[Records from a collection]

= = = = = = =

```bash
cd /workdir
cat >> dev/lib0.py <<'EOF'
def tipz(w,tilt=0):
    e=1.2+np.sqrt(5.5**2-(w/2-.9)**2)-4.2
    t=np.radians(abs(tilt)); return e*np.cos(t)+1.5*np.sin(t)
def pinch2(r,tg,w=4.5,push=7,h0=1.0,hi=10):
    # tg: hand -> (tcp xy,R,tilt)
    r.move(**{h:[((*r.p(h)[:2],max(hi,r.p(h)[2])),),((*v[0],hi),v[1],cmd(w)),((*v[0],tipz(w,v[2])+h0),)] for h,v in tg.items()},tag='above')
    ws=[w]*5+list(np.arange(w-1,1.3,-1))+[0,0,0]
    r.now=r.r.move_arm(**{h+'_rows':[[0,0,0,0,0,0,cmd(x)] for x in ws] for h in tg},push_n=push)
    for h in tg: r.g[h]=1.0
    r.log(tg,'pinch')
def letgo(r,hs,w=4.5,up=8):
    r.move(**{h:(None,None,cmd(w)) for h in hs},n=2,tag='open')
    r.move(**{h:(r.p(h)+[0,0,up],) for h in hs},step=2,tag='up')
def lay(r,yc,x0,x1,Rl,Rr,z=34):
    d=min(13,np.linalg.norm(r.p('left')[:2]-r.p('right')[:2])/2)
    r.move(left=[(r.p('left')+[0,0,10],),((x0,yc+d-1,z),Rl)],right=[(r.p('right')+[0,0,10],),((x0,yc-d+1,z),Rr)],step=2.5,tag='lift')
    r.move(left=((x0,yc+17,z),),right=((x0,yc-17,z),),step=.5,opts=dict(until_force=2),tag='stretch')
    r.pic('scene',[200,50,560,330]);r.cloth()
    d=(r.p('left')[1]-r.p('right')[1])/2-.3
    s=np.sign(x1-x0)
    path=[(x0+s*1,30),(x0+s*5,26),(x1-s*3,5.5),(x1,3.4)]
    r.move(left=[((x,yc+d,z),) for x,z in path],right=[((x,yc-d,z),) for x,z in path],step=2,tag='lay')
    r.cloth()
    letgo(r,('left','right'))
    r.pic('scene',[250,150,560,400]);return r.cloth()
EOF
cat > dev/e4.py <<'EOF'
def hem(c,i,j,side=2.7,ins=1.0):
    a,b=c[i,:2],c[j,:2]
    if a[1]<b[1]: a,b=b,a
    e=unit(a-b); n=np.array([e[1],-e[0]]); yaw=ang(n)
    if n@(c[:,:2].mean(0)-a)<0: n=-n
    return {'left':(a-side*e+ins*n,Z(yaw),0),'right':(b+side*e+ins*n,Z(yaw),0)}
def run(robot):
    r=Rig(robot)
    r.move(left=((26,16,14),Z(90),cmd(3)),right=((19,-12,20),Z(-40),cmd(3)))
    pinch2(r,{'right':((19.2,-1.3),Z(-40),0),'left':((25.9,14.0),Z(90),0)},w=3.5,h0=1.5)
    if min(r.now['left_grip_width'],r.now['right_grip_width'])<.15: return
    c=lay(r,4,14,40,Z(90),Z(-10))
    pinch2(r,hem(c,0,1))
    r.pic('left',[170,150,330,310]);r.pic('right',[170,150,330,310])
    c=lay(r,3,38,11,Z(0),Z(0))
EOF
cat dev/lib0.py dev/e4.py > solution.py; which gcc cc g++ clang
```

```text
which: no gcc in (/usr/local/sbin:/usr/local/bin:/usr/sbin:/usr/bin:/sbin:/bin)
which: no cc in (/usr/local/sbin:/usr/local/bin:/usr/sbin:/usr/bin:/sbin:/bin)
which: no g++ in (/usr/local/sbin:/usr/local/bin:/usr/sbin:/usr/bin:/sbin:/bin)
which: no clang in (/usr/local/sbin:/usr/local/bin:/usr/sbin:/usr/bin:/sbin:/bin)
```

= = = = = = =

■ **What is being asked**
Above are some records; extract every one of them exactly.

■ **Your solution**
```bash
cd /workdir
cat >> dev/lib0.py <<'EOF'
def tipz(w,tilt=0):
    e=1.2+np.sqrt(5.5**2-(w/2-.9)**2)-4.2
    t=np.radians(abs(tilt)); return e*np.cos(t)+1.5*np.sin(t)
def pinch2(r,tg,w=4.5,push=7,h0=1.0,hi=10):
    # tg: hand -> (tcp xy,R,tilt)
    r.move(**{h:[((*r.p(h)[:2],max(hi,r.p(h)[2])),),((*v[0],hi),v[1],cmd(w)),((*v[0],tipz(w,v[2])+h0),)] for h,v in tg.items()},tag='above')
    ws=[w]*5+list(np.arange(w-1,1.3,-1))+[0,0,0]
    r.now=r.r.move_arm(**{h+'_rows':[[0,0,0,0,0,0,cmd(x)] for x in ws] for h in tg},push_n=push)
    for h in tg: r.g[h]=1.0
    r.log(tg,'pinch')
def letgo(r,hs,w=4.5,up=8):
    r.move(**{h:(None,None,cmd(w)) for h in hs},n=2,tag='open')
    r.move(**{h:(r.p(h)+[0,0,up],) for h in hs},step=2,tag='up')
def lay(r,yc,x0,x1,Rl,Rr,z=34):
    d=min(13,np.linalg.norm(r.p('left')[:2]-r.p('right')[:2])/2)
    r.move(left=[(r.p('left')+[0,0,10],),((x0,yc+d-1,z),Rl)],right=[(r.p('right')+[0,0,10],),((x0,yc-d+1,z),Rr)],step=2.5,tag='lift')
    r.move(left=((x0,yc+17,z),),right=((x0,yc-17,z),),step=.5,opts=dict(until_force=2),tag='stretch')
    r.pic('scene',[200,50,560,330]);r.cloth()
    d=(r.p('left')[1]-r.p('right')[1])/2-.3
    s=np.sign(x1-x0)
    path=[(x0+s*1,30),(x0+s*5,26),(x1-s*3,5.5),(x1,3.4)]
    r.move(left=[((x,yc+d,z),) for x,z in path],right=[((x,yc-d,z),) for x,z in path],step=2,tag='lay')
    r.cloth()
    letgo(r,('left','right'))
    r.pic('scene',[250,150,560,400]);return r.cloth()
EOF
cat > dev/e4.py <<'EOF'
def hem(c,i,j,side=2.7,ins=1.0):
    a,b=c[i,:2],c[j,:2]
    if a[1]<b[1]: a,b=b,a
    e=unit(a-b); n=np.array([e[1],-e[0]]); yaw=ang(n)
    if n@(c[:,:2].mean(0)-a)<0: n=-n
    return {'left':(a-side*e+ins*n,Z(yaw),0),'right':(b+side*e+ins*n,Z(yaw),0)}
def run(robot):
    r=Rig(robot)
    r.move(left=((26,16,14),Z(90),cmd(3)),right=((19,-12,20),Z(-40),cmd(3)))
    pinch2(r,{'right':((19.2,-1.3),Z(-40),0),'left':((25.9,14.0),Z(90),0)},w=3.5,h0=1.5)
    if min(r.now['left_grip_width'],r.now['right_grip_width'])<.15: return
    c=lay(r,4,14,40,Z(90),Z(-10))
    pinch2(r,hem(c,0,1))
    r.pic('left',[170,150,330,310]);r.pic('right',[170,150,330,310])
    c=lay(r,3,38,11,Z(0),Z(0))
EOF
cat dev/lib0.py dev/e4.py > solution.py; which gcc cc g++ clang
```

```text
which: no gcc in (/usr/local/sbin:/usr/local/bin:/usr/sbin:/usr/bin:/sbin:/bin)
which: no cc in (/usr/local/sbin:/usr/local/bin:/usr/sbin:/usr/bin:/sbin:/bin)
which: no g++ in (/usr/local/sbin:/usr/local/bin:/usr/sbin:/usr/bin:/sbin:/bin)
which: no clang in (/usr/local/sbin:/usr/local/bin:/usr/sbin:/usr/bin:/sbin:/bin)
```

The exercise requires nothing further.